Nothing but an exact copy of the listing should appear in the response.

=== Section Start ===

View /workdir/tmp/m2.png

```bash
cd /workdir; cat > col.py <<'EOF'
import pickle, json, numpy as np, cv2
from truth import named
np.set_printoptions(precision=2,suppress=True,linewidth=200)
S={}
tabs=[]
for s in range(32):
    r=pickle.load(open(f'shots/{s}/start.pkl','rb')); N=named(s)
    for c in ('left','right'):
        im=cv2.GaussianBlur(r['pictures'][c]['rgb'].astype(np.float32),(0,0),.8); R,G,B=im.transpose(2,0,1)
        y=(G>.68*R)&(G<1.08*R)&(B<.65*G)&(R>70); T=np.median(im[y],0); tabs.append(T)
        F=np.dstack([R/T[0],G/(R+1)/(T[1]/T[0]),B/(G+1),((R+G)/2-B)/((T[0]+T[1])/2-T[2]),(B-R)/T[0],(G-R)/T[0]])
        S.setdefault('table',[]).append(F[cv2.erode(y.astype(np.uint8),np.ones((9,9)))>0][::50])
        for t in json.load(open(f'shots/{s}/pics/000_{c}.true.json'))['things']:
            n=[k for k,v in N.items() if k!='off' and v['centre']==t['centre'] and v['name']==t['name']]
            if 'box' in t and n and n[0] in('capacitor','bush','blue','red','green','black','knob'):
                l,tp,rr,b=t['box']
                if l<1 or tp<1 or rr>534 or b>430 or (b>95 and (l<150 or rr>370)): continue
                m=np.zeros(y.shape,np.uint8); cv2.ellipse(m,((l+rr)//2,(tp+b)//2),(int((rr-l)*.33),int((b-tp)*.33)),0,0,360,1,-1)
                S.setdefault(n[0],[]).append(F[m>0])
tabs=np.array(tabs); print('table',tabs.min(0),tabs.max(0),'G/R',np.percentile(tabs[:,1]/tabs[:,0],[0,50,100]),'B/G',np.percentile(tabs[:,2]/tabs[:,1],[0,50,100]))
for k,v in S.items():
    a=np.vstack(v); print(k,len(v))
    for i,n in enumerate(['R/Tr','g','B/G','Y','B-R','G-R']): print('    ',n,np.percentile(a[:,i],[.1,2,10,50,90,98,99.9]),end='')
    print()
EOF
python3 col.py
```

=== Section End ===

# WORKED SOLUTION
View /workdir/tmp/m2.png

```bash
cd /workdir; cat > col.py <<'EOF'
import pickle, json, numpy as np, cv2
from truth import named
np.set_printoptions(precision=2,suppress=True,linewidth=200)
S={}
tabs=[]
for s in range(32):
    r=pickle.load(open(f'shots/{s}/start.pkl','rb')); N=named(s)
    for c in ('left','right'):
        im=cv2.GaussianBlur(r['pictures'][c]['rgb'].astype(np.float32),(0,0),.8); R,G,B=im.transpose(2,0,1)
        y=(G>.68*R)&(G<1.08*R)&(B<.65*G)&(R>70); T=np.median(im[y],0); tabs.append(T)
        F=np.dstack([R/T[0],G/(R+1)/(T[1]/T[0]),B/(G+1),((R+G)/2-B)/((T[0]+T[1])/2-T[2]),(B-R)/T[0],(G-R)/T[0]])
        S.setdefault('table',[]).append(F[cv2.erode(y.astype(np.uint8),np.ones((9,9)))>0][::50])
        for t in json.load(open(f'shots/{s}/pics/000_{c}.true.json'))['things']:
            n=[k for k,v in N.items() if k!='off' and v['centre']==t['centre'] and v['name']==t['name']]
            if 'box' in t and n and n[0] in('capacitor','bush','blue','red','green','black','knob'):
                l,tp,rr,b=t['box']
                if l<1 or tp<1 or rr>534 or b>430 or (b>95 and (l<150 or rr>370)): continue
                m=np.zeros(y.shape,np.uint8); cv2.ellipse(m,((l+rr)//2,(tp+b)//2),(int((rr-l)*.33),int((b-tp)*.33)),0,0,360,1,-1)
                S.setdefault(n[0],[]).append(F[m>0])
tabs=np.array(tabs); print('table',tabs.min(0),tabs.max(0),'G/R',np.percentile(tabs[:,1]/tabs[:,0],[0,50,100]),'B/G',np.percentile(tabs[:,2]/tabs[:,1],[0,50,100]))
for k,v in S.items():
    a=np.vstack(v); print(k,len(v))
    for i,n in enumerate(['R/Tr','g','B/G','Y','B-R','G-R']): print('    ',n,np.percentile(a[:,i],[.1,2,10,50,90,98,99.9]),end='')
    print()
EOF
python3 col.py
```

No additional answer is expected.